En fait, ce qu’on entend là illustre assez exactement les reproches que
David a l’habitude de faire à l’œuvre: «de grands et jolis aplats, pas très dramatiques ni très douloureux, à peine un peu sombres et voilés.» Et de fait, à entendre cette version, je me dis que cette description que je trouvais injuste correspond peut-être finalement à une vraie potentialité de la partition. C’est que, pour que cette musique ne soit pas que cela, il y faut vraiment des interprètes qui apportent beaucoup d’eux-mêmes - un sens plus prégnant de la rhétorique musicale, une manière de faire ressortir des tensions harmoniques sous-jacentes, des couleurs instrumentales plus typées... (Pour ça, en effet, Harnoncourt dernière manière aurait été idéal - mais il n’a gravé que la version oratorio...)
(Bon, j’aurais dû me méfier aussi: un disque qu’on trouve déjà d’occasion et aussi peu cher chez Gibert, alors que les exemplaires neufs sont encore au tarif «nouveauté»...) - greg skywalker a écrit:
- j'aime Brüggen dans cette oeuvre
Je ne connais pas la version Brüggen, mais j’imagine en effet qu’on doit au moins y trouver autrement plus généreux en couleurs instrumentales (les vents et les timbales de l’Orchestre du XVIIIᵉ Siècle sont généralement assez savoureux!)
Pour ma part, comme antidote au robinet d’eau tiède de Minasi / Resonanz, je recommanderais une version «baroqueuse radicale» et au contraire une version très, très tradi - que je pratique depuis de nombreuses années, mais qui à la réécoute, me touchent toujours autant:
- Rafael Taibo (lecteur), Jordi Savall / Le Concert des Nations
Somaglia, XII.1990
Astrée / AuvidisUne version très «verticale», qui insiste davantage sur les tensions harmoniques que sur leur résolution, avec des phrasés courts et tendus, toujours au bord de la rupture et du silence, des tempi et des dynamiques contrastés (avec des moments de quasi suspension et d’autres au contraire où le discours instrumental semble progresser de manière inéluctable), des sonorités âpres et maigres: on est ici dans une forme d’archaïsme et d’austérité, si ce n’est d’ascétisme; le tout ponctué par la lecture (en latin avec l’accent catalan) des versets des Évangiles illustrés par chacune des Sonates, ce qui confère à l’ensemble un fort climat de religiosité.
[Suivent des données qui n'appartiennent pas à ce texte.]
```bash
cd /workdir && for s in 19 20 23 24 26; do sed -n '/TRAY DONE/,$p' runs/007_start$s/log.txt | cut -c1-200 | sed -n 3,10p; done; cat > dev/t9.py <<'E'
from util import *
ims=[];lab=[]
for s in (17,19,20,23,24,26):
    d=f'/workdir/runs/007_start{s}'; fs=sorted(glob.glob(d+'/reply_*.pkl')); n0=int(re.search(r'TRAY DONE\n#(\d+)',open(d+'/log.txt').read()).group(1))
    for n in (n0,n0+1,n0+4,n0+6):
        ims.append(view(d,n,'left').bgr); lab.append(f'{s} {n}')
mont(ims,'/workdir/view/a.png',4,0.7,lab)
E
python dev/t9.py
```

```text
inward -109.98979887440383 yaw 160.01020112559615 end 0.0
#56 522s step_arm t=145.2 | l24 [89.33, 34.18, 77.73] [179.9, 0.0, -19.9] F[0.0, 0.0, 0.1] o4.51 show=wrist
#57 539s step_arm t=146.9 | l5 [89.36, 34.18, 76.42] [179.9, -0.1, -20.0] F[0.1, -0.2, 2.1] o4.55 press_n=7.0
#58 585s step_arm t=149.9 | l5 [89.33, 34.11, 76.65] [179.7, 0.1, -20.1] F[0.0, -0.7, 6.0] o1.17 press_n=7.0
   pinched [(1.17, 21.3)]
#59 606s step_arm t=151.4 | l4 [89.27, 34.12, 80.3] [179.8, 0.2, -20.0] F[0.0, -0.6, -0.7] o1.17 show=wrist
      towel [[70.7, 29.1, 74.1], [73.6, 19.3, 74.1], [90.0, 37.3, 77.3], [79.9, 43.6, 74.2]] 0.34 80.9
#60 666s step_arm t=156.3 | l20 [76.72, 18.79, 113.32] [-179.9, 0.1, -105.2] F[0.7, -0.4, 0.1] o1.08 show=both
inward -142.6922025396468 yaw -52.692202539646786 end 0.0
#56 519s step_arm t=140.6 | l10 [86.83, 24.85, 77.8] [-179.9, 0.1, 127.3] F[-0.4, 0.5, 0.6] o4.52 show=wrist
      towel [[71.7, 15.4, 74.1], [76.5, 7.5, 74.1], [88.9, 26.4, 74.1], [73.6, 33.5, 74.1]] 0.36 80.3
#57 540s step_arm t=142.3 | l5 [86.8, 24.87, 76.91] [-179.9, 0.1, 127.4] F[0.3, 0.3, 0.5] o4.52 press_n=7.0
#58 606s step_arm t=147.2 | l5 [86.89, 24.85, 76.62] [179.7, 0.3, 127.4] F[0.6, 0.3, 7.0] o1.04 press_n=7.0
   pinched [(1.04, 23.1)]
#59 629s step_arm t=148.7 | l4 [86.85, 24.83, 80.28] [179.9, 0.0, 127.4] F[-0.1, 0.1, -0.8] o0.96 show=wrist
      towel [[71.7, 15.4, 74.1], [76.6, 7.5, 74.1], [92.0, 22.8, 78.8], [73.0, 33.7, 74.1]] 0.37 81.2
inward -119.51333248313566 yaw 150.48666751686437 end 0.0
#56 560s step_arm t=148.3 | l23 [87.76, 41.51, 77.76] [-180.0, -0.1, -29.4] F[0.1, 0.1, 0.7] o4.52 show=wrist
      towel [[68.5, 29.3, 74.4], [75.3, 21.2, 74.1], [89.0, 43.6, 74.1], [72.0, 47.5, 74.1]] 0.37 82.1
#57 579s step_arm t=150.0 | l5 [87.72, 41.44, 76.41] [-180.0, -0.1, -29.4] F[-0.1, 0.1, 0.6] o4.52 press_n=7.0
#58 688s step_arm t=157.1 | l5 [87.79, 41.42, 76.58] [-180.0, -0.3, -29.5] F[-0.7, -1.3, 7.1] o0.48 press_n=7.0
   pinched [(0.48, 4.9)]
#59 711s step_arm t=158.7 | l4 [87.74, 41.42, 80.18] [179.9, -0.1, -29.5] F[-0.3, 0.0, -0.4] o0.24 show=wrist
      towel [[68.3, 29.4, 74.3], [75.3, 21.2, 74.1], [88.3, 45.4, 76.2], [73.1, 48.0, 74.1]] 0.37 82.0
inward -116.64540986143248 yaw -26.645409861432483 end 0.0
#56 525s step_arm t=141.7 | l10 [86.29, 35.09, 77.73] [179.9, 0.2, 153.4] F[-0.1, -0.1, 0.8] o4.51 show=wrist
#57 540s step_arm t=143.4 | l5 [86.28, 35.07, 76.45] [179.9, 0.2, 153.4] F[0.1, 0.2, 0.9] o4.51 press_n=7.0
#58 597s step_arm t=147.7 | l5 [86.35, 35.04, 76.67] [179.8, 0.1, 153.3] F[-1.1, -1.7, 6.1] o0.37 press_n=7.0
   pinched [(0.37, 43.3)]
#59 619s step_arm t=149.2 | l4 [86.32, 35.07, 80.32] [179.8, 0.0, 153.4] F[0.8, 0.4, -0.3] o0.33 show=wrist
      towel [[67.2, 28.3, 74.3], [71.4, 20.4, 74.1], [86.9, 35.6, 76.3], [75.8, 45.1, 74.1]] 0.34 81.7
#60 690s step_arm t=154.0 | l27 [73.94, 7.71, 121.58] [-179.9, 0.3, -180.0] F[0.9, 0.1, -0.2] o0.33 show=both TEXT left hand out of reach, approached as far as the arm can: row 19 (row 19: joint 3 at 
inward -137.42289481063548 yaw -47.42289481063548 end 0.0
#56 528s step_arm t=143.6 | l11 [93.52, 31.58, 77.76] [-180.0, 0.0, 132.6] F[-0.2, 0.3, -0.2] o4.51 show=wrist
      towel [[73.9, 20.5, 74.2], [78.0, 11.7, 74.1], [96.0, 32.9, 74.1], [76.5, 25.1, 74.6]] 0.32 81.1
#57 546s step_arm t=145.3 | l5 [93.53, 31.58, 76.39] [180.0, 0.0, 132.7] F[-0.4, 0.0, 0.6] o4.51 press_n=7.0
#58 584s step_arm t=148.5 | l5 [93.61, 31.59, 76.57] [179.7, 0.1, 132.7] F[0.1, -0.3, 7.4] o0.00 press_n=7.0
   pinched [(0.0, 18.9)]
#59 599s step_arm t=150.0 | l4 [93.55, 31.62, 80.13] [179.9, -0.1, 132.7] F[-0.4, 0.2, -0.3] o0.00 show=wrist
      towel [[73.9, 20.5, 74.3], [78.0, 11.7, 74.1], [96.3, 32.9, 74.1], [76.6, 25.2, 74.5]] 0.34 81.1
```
- Antoni Ros-Marbà / Orchestre de Chambre de Catalogne
Barcelone, XI & XII.1965
A. CharlinIci, on est au contraire frappé par l’ampleur du spectre sonore, la tonalité très sombre et la densité des timbres, avec une belle résonance d’église profonde et voilée (Notre-Dame de Pédrablès, en l’occurrence), des tempi retenus à l’extrême et de vastes contrastes de dynamique qui permettent d’accentuer les phrasés par des nuances d’agogique profondément creusées (et là aussi, quoique par de tout autres moyens, ça fait ressortir les tensions harmoniques davantage que leur résolution.) On est là totalement hors-style, mais on atteint à ce prix une forme de rhétorique à l’expressivité exacerbée quasi romantique et en même temps une impression de solennité processionnelle qui imprime sa poussée à toute l’œuvre. C’est joué comme du Bruckner-cathédrale, mais ces grands drapés noirs déploient un climat de dolorisme lancinant que je trouve totalement prenant.
Et, bizarrement, la prise de son assez limitée techniquement, quoique d’un beau relief, ne fait que renforcer pour moi l’attrait «hors-d’âge» de cette version.
(Apparemment, les chefs catalans ont des affinités avec cette œuvre.)